Vaz moved out of Goa at the age of 18 in early 1930s to pursue his English studies at the university level. As a young college student he admired the country's foremost leaders, Mahatma Gandhi and Pandit Jawaharlal Nehru. He was one of the thousands gathered at the Belgaum Congress Session of 1924. After Mahatma Gandhi's Assassination in 1948, Vaz visited Sabarmati Ashram at Ahmedabad and Sevagram near Nagpur. He also visited Nehru when he was imprisoned by the British rulers at the fort in Ahmednagar during India's freedom struggle.

===Writing===
Vaz first co-authored and edited the book titled "Yoga Today" with Dr. Jayadeva Yogendra of The Yoga Institute that was published in 1971. His next book was an adaption of classical yoga to christian spirituality titled "Maranatha Oriental Methods of Prayer and Meditation" which was first issued in 1990 by St. Pauls, Bandra, Bombay, and later in August 1994 by St. Pauls, Homebush, New South Wales, Australia. Three years later he published "Profiles of Eminent Goans, Past and Present" in 1997, a reprint version was released posthumously in the year 2016.

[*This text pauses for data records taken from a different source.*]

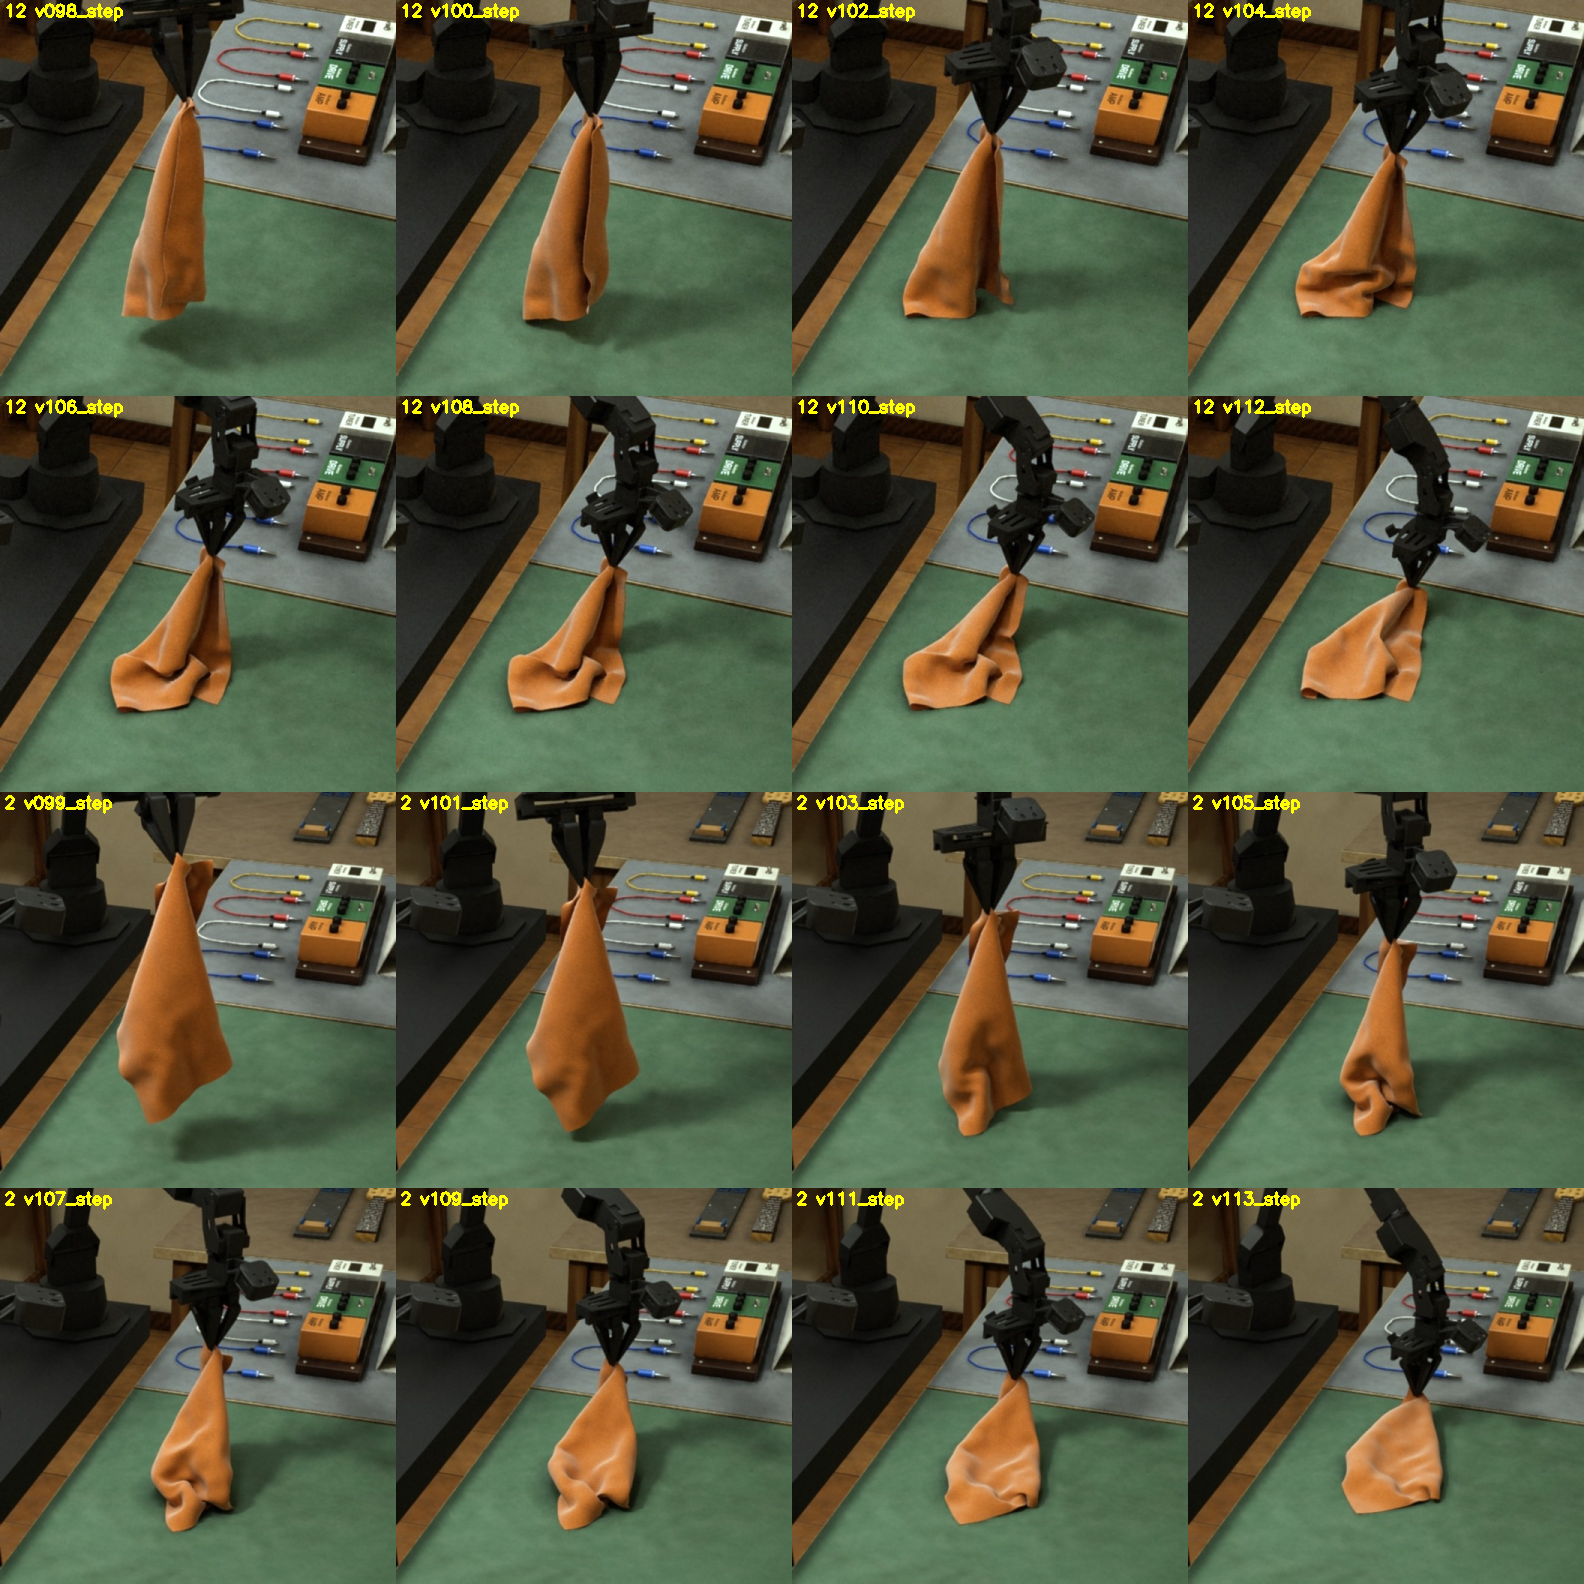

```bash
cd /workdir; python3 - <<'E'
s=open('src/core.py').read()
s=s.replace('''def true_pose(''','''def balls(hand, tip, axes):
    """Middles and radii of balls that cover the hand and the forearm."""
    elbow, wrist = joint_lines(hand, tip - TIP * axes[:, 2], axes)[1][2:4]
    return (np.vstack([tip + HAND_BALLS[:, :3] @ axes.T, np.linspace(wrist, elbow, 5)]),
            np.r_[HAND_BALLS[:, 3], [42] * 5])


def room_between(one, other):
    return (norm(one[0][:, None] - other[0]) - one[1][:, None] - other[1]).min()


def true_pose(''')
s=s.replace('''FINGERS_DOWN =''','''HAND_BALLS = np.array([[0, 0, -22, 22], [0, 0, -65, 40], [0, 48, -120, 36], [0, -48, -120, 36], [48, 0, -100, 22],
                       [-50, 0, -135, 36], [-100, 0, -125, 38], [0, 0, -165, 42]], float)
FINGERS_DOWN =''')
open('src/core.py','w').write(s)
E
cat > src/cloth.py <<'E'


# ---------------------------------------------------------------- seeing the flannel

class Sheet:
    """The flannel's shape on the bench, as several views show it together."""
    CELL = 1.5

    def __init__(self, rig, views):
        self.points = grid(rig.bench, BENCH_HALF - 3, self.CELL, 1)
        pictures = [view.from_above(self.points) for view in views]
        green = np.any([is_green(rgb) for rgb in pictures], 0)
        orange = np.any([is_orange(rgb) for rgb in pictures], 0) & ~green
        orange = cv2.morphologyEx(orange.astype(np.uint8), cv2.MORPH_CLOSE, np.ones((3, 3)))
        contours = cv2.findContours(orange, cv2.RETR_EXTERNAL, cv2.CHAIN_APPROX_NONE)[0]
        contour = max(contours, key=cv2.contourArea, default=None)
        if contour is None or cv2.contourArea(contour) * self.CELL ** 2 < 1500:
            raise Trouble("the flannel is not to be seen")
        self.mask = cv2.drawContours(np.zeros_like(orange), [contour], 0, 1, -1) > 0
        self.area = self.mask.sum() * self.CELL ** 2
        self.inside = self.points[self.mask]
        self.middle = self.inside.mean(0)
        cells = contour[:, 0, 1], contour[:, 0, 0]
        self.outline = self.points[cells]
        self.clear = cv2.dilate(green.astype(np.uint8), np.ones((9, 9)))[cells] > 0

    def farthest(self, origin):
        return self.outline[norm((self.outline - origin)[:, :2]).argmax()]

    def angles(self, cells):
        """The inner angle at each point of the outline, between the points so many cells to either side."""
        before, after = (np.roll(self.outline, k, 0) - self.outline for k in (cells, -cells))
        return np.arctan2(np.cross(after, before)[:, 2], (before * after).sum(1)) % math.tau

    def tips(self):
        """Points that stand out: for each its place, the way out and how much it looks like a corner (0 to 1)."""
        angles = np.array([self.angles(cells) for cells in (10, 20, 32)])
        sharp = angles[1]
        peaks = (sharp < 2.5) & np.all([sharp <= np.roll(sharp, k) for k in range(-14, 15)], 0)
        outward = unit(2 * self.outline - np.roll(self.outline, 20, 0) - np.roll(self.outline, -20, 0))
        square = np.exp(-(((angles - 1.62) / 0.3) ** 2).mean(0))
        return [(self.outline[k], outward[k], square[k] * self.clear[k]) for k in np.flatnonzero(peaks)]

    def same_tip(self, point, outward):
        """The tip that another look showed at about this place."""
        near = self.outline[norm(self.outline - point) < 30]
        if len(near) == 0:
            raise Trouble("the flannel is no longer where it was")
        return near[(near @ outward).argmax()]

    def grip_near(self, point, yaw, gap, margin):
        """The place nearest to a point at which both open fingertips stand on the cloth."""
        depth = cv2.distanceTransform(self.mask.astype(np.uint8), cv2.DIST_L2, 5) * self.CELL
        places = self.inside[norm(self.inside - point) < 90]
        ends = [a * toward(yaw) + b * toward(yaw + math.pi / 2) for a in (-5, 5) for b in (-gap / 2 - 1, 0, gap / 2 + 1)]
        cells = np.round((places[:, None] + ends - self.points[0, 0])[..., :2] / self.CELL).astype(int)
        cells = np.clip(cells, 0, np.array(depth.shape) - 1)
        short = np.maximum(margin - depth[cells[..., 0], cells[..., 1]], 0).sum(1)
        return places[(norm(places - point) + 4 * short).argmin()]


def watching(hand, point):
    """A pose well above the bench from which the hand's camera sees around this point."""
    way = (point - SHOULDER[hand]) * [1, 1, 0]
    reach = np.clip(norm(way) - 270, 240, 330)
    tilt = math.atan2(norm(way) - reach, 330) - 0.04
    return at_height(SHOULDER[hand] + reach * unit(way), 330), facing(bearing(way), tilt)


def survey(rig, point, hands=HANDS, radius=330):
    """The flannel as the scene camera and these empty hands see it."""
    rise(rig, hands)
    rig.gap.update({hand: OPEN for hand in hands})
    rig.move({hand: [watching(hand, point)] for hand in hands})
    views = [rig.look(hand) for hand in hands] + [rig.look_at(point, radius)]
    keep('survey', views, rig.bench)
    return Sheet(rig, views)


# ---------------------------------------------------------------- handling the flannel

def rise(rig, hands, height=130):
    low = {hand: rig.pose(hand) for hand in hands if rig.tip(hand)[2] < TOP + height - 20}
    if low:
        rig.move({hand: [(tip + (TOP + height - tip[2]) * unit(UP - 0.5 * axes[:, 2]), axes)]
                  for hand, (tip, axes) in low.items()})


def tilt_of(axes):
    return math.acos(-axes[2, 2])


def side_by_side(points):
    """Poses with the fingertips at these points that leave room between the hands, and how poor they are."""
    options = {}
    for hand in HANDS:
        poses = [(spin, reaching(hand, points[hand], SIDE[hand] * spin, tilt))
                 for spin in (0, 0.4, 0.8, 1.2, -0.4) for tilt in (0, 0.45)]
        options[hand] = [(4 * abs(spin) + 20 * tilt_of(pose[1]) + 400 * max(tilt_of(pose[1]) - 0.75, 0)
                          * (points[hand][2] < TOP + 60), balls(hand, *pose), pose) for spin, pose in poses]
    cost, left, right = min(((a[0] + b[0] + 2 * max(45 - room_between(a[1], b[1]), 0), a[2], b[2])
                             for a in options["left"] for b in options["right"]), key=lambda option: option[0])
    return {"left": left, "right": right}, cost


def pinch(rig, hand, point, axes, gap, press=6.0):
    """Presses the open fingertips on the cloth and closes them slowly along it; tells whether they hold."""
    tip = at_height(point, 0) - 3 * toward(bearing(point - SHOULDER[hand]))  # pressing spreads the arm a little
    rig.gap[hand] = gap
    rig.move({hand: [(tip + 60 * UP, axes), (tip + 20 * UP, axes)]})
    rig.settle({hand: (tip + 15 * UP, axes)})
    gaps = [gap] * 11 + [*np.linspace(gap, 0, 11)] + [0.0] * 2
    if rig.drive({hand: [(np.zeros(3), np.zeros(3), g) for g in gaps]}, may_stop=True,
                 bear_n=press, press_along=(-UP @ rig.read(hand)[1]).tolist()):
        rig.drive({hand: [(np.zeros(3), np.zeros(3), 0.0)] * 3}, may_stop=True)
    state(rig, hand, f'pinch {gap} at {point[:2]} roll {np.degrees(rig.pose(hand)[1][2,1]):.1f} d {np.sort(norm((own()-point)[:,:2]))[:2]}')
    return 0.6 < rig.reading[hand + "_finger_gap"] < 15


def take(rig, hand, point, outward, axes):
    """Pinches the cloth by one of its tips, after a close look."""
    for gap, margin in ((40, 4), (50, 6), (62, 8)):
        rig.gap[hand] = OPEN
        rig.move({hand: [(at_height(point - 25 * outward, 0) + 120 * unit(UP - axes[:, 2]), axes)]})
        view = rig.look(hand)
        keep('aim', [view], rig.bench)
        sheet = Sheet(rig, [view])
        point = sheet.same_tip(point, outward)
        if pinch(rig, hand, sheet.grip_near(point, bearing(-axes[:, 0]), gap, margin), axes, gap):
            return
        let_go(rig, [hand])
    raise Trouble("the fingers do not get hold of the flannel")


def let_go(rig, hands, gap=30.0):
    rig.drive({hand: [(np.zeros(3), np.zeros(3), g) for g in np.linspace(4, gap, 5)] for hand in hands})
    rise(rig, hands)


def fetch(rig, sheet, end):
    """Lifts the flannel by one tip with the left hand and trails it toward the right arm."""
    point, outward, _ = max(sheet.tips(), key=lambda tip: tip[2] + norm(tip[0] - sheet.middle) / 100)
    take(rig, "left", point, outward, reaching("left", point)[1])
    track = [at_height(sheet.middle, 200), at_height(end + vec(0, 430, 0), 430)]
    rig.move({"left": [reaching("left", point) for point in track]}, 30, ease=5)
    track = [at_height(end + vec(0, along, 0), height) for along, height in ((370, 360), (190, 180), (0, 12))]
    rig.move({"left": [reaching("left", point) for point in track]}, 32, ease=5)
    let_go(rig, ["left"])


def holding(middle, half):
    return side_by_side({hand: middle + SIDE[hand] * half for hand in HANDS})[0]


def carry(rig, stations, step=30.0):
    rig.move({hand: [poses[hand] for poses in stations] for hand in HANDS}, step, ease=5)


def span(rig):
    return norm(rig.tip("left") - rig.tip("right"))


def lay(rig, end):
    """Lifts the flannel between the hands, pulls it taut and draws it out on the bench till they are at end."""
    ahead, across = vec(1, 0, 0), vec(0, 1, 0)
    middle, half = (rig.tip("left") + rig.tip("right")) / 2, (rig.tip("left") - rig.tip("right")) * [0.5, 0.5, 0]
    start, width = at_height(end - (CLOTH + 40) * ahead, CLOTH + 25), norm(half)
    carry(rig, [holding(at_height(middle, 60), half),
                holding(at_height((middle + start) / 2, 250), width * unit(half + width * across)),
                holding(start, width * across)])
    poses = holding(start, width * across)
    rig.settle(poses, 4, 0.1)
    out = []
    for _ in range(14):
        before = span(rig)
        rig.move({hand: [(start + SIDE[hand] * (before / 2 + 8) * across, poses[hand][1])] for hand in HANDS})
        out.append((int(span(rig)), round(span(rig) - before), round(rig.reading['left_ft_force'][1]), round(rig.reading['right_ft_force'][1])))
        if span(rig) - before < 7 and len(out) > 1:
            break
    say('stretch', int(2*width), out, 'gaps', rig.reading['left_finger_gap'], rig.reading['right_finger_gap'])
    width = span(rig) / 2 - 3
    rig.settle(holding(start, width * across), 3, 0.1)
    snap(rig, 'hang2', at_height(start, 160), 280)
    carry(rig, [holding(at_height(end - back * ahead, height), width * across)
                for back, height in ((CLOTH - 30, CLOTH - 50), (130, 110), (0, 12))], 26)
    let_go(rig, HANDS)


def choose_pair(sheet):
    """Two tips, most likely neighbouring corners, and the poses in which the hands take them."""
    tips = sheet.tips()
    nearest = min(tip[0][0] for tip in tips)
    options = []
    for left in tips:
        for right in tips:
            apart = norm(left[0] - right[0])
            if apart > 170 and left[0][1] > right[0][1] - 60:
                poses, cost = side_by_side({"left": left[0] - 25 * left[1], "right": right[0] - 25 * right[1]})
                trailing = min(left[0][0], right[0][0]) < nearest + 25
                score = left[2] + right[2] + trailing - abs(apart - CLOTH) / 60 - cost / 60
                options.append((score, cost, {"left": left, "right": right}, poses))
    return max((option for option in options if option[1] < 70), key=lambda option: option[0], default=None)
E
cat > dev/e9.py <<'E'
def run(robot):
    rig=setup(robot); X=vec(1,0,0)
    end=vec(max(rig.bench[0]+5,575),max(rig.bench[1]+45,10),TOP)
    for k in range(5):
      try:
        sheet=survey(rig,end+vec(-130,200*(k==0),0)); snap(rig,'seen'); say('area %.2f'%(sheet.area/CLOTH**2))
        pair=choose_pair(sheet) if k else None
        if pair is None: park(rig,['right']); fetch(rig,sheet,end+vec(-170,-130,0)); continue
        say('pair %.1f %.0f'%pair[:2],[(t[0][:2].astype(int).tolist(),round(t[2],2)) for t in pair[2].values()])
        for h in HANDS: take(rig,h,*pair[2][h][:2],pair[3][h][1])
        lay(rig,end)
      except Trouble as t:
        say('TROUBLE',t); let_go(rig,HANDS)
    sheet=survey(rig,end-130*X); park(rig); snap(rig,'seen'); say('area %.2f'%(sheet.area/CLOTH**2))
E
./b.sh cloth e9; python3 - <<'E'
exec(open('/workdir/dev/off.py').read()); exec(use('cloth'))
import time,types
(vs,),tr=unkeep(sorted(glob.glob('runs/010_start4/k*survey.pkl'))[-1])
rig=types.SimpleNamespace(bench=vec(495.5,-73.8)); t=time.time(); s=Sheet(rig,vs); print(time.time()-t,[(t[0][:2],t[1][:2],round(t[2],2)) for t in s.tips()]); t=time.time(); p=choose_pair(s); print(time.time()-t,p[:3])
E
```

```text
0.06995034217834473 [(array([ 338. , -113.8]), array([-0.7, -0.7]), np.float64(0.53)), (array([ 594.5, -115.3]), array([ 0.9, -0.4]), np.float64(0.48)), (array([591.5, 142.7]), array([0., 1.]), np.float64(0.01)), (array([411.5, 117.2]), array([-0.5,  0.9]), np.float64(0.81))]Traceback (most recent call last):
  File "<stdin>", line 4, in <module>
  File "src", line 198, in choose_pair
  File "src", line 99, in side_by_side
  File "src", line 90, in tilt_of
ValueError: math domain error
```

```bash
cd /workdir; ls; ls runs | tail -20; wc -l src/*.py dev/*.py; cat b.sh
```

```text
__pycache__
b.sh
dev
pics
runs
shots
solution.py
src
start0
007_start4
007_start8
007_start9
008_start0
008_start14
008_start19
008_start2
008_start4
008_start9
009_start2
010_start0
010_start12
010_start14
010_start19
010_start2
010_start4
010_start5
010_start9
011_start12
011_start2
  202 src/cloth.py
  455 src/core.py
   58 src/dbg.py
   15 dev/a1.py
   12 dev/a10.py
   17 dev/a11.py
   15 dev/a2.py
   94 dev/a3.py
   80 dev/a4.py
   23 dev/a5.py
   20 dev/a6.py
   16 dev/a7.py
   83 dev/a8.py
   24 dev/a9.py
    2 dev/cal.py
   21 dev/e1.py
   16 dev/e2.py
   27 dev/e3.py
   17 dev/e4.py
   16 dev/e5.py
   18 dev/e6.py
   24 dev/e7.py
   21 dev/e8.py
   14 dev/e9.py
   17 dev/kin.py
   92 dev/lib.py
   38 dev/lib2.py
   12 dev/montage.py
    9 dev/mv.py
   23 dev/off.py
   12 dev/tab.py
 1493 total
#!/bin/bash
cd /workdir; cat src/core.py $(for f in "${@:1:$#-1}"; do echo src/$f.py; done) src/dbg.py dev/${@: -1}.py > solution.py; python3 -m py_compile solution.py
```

Vaz was also featured in a number of publications like Role of Religions in National Integration (1984), Your Health (1973), Dilip (1977), Religions and Man (1981), and Journal of Dharma (1982).

===Religious work===
Over the years Vaz conducted various courses in India, Italy, Germany and Portugal to showcase "conscious controlled breathing with a righteous inspiration can lead to a close affinity with God". For a period of ten years, from 1975 to 1985, he was involved in encouraging inter-religious understanding in Bombay and somewhere else in assistance with Rev. Aelred Pereira S.J. and Rev. Albert Nambiaparambil C.M.I.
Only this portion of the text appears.